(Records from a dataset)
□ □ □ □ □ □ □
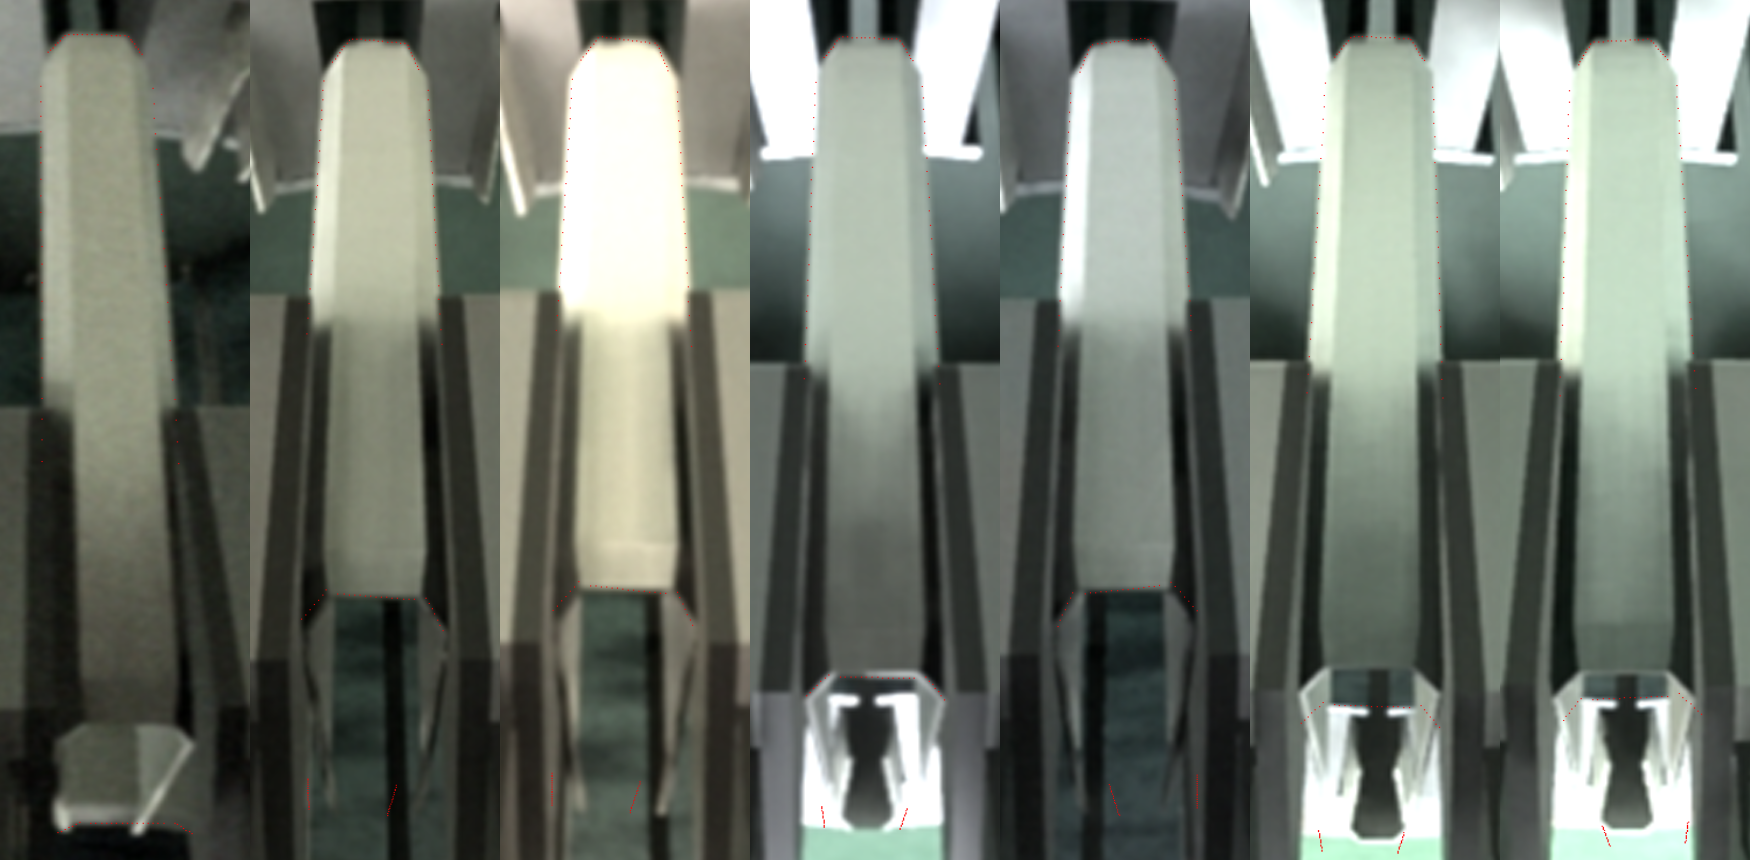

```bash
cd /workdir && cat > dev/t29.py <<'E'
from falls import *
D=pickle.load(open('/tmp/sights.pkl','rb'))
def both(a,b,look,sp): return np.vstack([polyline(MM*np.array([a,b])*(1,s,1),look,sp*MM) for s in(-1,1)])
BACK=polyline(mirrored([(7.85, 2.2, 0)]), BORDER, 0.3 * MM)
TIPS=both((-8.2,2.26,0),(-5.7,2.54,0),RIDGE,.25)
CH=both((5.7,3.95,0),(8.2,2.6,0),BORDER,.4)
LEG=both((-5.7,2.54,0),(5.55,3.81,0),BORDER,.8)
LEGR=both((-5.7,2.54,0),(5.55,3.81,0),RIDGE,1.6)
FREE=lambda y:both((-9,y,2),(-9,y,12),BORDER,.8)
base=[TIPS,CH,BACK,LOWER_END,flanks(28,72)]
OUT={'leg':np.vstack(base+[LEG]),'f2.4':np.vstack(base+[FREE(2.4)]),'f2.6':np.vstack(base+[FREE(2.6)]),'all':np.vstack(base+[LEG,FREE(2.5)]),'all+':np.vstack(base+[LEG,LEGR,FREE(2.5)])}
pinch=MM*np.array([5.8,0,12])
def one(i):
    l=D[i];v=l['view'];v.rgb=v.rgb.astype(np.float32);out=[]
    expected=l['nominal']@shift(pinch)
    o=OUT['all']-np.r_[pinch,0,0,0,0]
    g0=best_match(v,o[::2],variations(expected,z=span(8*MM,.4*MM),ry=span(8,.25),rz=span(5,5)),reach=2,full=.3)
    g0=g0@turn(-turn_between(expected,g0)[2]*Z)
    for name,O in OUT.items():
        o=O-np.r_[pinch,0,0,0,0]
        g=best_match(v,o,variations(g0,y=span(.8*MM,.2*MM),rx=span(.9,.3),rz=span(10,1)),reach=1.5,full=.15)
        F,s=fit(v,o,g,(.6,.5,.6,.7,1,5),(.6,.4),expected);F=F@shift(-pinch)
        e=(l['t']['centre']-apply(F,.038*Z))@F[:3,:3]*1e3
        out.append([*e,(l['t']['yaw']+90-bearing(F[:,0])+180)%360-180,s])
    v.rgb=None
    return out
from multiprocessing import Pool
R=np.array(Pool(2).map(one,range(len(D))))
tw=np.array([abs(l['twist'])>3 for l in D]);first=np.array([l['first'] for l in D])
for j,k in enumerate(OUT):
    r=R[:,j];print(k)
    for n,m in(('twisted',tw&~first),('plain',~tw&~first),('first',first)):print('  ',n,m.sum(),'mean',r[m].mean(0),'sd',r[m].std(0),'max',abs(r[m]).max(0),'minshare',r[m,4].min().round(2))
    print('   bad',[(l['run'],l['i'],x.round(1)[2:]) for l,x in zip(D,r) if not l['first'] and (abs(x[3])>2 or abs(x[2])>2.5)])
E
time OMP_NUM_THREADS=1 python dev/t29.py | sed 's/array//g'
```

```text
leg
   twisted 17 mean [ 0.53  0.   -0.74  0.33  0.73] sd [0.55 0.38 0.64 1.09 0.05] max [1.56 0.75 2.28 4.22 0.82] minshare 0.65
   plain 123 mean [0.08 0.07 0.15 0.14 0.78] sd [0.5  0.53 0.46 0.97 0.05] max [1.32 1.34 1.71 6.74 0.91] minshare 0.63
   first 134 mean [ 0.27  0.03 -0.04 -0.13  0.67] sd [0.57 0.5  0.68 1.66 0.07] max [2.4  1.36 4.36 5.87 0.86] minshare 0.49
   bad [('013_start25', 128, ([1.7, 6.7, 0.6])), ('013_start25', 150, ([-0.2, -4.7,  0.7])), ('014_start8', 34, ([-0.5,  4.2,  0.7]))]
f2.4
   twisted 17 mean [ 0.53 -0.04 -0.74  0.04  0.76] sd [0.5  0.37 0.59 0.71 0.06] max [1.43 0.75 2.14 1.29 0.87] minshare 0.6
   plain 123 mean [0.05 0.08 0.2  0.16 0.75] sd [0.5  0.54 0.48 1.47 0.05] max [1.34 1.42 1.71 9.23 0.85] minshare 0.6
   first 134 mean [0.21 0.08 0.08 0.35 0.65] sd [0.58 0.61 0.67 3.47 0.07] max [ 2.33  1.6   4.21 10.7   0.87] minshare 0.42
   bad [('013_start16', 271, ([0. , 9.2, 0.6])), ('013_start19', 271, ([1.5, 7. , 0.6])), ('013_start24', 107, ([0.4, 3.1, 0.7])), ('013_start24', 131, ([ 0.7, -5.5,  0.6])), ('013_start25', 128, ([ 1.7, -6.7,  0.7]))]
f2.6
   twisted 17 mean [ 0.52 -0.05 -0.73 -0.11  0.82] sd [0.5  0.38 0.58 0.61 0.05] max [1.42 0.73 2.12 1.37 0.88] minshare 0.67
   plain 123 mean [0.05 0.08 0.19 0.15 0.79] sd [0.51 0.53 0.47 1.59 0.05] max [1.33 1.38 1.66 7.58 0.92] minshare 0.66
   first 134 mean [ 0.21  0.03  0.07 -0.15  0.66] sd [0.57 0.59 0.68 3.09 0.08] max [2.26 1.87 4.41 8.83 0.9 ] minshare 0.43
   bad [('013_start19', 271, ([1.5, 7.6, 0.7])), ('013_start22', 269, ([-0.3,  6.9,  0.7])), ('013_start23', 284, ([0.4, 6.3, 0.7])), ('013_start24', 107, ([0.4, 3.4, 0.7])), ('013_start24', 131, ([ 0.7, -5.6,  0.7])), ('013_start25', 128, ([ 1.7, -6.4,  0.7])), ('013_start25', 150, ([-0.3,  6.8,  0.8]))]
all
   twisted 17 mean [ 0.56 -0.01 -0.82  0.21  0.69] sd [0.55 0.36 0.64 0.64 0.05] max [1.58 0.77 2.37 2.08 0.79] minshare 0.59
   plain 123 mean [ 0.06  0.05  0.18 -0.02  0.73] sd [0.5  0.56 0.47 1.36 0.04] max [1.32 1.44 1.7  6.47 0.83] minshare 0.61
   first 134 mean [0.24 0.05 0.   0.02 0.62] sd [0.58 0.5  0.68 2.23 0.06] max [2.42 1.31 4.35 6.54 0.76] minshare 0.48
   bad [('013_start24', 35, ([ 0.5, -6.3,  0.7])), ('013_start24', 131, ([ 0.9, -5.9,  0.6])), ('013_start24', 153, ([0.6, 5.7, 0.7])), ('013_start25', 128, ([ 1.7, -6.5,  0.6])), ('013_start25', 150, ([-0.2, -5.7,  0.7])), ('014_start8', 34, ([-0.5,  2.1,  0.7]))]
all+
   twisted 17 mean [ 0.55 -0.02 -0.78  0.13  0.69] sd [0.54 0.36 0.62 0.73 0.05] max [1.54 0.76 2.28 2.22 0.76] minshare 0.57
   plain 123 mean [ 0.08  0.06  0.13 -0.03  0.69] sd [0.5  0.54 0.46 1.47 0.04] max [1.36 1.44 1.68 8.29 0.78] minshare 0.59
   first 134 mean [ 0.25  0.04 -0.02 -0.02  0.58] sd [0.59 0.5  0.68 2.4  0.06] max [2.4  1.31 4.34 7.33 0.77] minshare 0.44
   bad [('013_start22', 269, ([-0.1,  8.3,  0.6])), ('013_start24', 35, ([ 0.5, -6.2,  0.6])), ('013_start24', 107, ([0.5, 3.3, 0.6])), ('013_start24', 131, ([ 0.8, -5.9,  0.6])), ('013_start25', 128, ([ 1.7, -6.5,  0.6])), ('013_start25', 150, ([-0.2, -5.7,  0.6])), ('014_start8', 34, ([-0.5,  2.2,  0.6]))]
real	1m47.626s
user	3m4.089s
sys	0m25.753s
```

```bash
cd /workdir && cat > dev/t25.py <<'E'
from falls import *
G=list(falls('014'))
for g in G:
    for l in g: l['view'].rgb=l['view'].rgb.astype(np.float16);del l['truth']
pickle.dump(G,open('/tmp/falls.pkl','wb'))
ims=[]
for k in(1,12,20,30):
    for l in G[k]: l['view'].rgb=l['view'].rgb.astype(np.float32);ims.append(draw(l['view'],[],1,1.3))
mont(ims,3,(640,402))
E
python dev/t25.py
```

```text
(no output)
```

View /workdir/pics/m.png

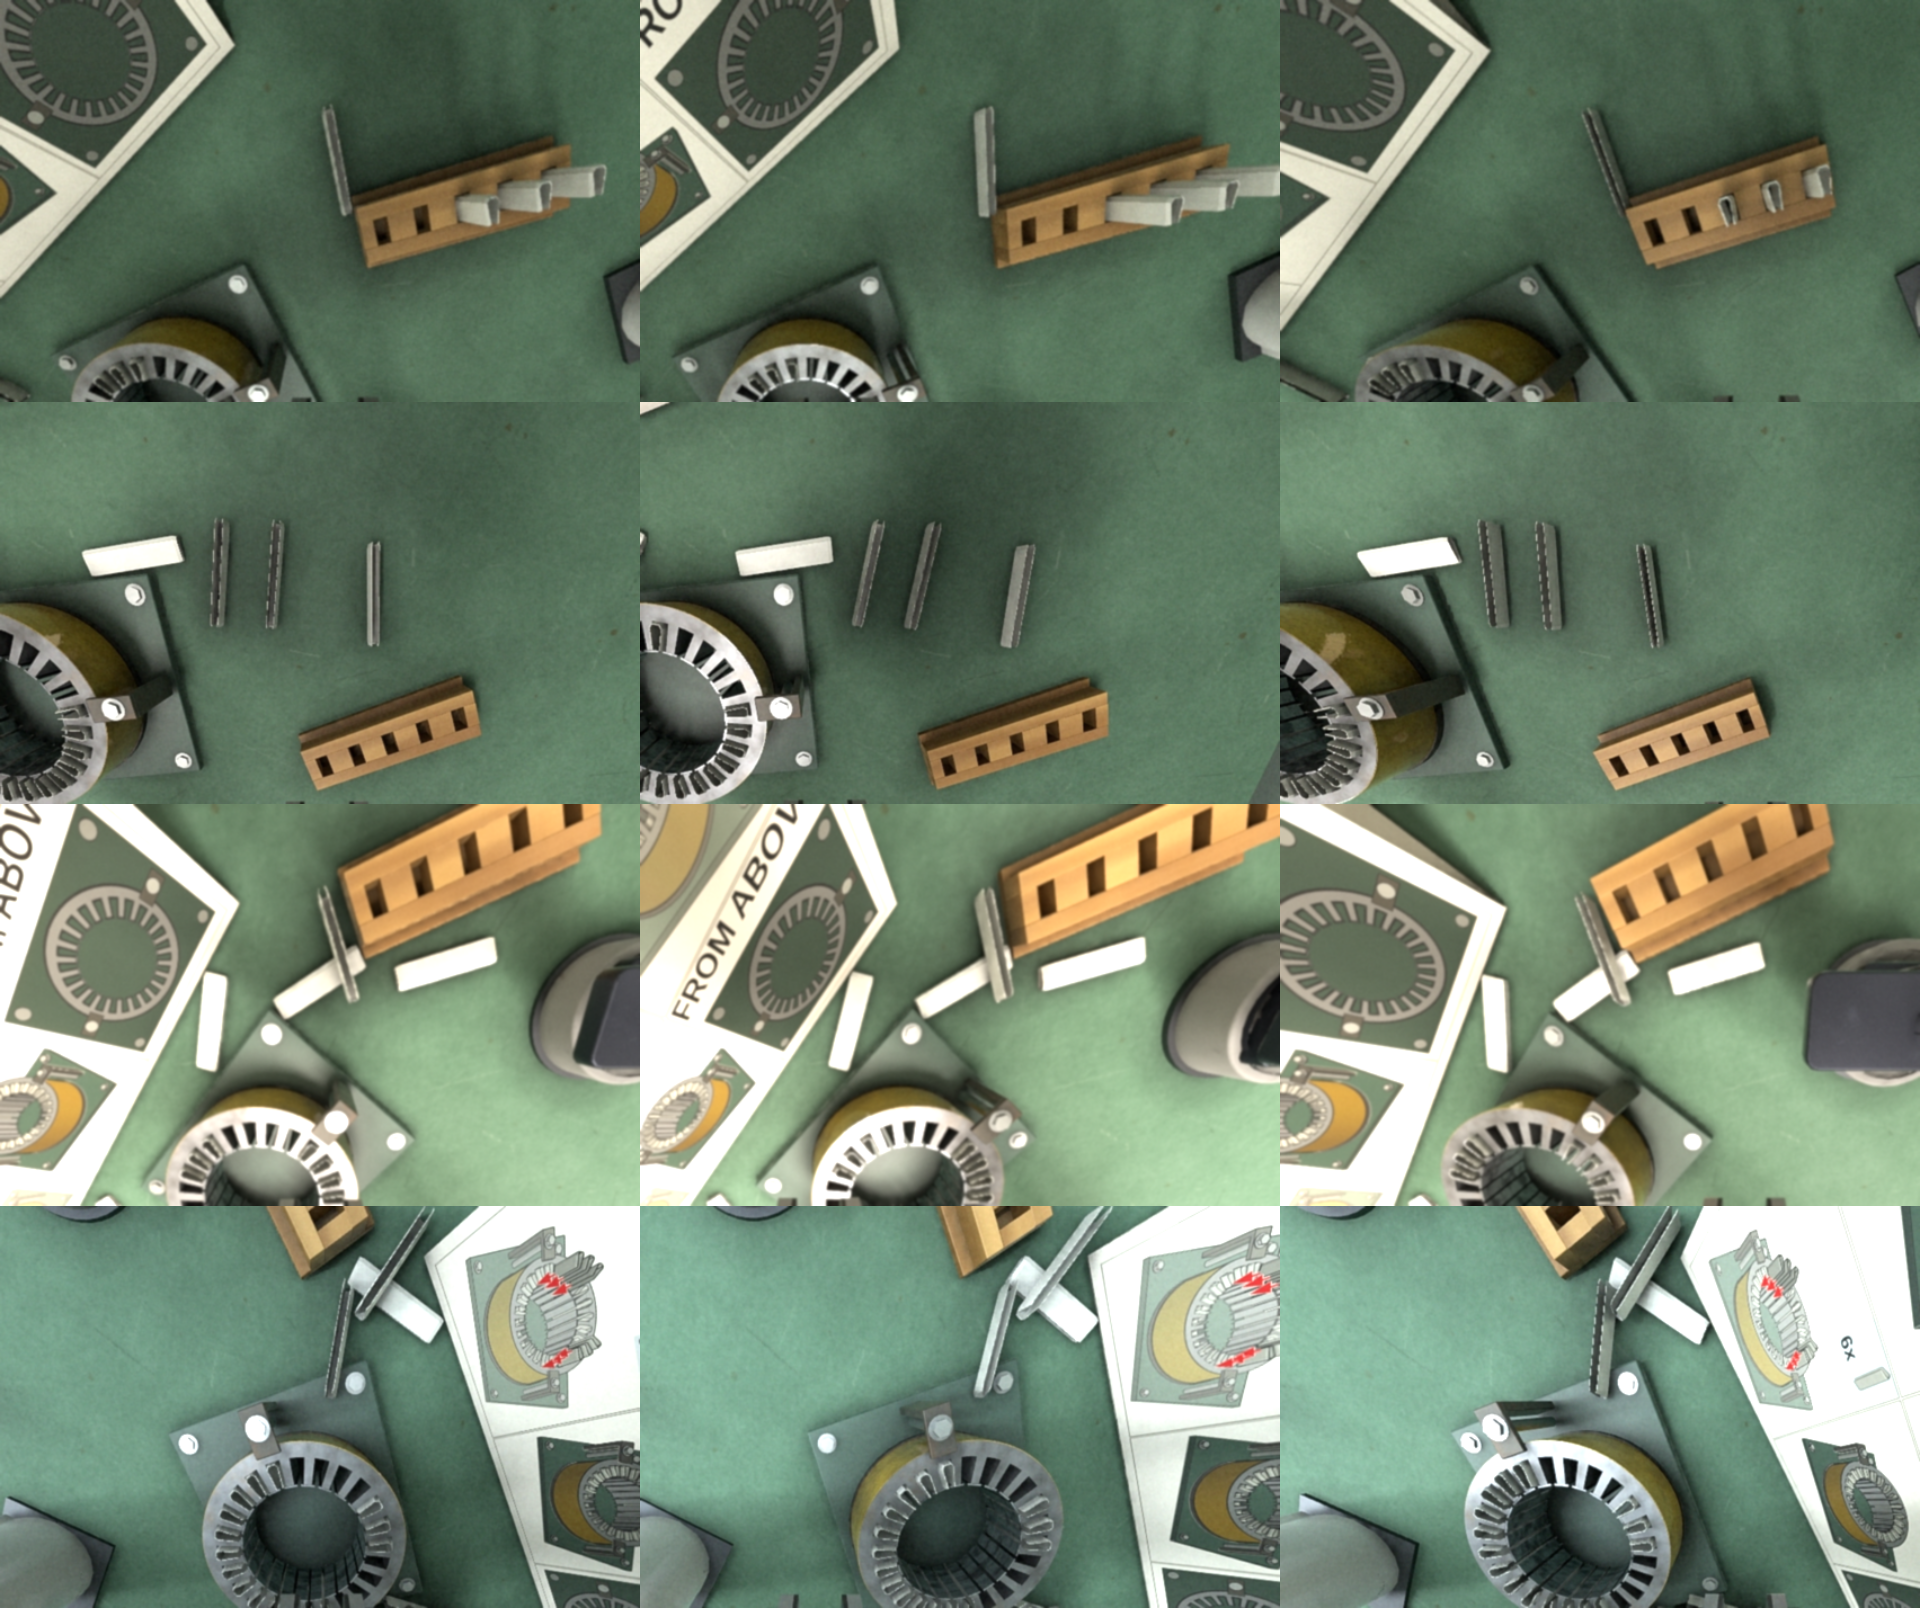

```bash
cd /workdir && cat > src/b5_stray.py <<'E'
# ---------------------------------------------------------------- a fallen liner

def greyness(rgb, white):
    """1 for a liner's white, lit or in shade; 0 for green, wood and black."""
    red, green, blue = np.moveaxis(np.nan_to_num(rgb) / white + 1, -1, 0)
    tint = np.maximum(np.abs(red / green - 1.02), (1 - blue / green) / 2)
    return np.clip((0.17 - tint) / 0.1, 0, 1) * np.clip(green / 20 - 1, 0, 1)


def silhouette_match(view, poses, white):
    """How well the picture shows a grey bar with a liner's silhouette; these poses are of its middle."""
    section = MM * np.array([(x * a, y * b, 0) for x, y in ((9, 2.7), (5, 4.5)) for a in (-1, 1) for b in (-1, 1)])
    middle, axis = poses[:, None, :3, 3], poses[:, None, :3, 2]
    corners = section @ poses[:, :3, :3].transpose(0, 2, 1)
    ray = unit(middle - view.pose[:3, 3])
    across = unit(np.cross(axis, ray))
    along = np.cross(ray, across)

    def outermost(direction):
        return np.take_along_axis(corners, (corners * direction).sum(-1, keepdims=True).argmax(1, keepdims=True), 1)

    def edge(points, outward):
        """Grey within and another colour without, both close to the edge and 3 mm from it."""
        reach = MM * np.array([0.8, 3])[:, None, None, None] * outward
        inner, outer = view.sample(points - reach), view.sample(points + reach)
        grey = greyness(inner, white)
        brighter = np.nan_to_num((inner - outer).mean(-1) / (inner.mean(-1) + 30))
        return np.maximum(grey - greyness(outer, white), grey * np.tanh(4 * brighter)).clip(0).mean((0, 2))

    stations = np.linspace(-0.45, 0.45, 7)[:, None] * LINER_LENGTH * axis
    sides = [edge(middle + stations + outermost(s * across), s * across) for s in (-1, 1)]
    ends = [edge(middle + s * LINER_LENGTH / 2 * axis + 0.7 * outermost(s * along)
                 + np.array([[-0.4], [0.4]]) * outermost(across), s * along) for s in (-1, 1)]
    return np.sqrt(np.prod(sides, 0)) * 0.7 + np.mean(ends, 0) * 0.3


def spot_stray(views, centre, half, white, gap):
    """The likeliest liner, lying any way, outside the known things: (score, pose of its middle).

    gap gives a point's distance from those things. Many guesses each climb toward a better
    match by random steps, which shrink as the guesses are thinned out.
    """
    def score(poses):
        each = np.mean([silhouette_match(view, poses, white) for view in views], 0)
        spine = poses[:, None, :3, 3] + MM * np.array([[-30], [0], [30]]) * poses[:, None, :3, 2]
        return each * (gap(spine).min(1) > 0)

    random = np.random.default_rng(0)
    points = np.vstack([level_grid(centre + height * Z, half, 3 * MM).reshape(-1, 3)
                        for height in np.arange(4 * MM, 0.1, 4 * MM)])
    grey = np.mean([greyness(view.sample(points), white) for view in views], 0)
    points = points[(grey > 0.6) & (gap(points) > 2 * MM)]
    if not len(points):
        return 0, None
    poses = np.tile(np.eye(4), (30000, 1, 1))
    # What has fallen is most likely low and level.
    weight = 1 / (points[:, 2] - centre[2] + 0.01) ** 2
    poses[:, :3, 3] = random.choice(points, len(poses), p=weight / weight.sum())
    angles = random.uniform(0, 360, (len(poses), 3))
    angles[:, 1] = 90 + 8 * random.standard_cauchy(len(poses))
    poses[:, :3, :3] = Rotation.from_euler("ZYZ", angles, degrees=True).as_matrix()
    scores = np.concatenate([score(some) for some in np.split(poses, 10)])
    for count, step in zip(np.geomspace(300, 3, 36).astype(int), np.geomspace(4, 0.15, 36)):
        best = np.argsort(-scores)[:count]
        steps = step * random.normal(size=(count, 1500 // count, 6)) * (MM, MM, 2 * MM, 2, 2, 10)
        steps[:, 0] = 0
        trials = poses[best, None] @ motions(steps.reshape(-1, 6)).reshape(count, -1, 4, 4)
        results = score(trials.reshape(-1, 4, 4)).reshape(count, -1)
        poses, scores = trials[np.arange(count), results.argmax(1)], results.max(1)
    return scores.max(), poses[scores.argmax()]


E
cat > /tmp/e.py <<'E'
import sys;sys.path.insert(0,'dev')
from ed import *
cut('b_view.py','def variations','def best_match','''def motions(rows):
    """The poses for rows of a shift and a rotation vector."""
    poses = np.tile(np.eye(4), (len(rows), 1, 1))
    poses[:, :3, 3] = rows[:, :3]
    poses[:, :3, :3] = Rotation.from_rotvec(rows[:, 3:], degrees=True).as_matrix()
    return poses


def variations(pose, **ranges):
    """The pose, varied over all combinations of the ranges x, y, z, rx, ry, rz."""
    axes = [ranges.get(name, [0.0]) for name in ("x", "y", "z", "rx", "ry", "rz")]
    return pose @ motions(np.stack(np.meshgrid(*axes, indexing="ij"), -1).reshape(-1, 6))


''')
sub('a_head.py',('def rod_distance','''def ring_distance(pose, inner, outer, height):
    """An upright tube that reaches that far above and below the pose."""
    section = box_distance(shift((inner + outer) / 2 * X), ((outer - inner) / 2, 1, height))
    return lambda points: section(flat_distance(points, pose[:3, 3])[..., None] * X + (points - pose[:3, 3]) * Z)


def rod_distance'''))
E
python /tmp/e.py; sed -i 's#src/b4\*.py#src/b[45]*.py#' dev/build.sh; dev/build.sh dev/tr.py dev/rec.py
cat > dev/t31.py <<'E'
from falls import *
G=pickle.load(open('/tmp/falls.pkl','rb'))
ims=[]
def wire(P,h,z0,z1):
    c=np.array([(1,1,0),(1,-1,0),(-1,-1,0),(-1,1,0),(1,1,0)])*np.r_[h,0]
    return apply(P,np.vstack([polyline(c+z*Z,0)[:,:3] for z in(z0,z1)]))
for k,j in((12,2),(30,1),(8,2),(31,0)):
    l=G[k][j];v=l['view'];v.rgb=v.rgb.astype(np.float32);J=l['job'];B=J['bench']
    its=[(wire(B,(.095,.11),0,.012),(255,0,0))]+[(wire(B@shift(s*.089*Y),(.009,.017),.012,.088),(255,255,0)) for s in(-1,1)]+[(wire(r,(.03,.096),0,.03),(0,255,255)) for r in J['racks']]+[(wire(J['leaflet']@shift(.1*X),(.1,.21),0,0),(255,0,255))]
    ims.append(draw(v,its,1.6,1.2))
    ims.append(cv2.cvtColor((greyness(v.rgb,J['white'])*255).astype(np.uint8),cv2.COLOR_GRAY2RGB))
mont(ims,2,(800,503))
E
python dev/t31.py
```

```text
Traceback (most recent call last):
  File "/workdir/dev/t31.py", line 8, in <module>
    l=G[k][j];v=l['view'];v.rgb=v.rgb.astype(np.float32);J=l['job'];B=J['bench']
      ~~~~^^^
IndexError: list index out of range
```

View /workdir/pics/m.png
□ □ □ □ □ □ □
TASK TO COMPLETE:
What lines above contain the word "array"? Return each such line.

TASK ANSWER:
def both(a,b,look,sp): return np.vstack([polyline(MM*np.array([a,b])*(1,s,1),look,sp*MM) for s in(-1,1)])
pinch=MM*np.array([5.8,0,12])
R=np.array(Pool(2).map(one,range(len(D))))
tw=np.array([abs(l['twist'])>3 for l in D]);first=np.array([l['first'] for l in D])
time OMP_NUM_THREADS=1 python dev/t29.py | sed 's/array//g'
    section = MM * np.array([(x * a, y * b, 0) for x, y in ((9, 2.7), (5, 4.5)) for a in (-1, 1) for b in (-1, 1)])
        reach = MM * np.array([0.8, 3])[:, None, None, None] * outward
                 + np.array([[-0.4], [0.4]]) * outermost(across), s * along) for s in (-1, 1)]
        spine = poses[:, None, :3, 3] + MM * np.array([[-30], [0], [30]]) * poses[:, None, :3, 2]
    c=np.array([(1,1,0),(1,-1,0),(-1,-1,0),(-1,1,0),(1,1,0)])*np.r_[h,0]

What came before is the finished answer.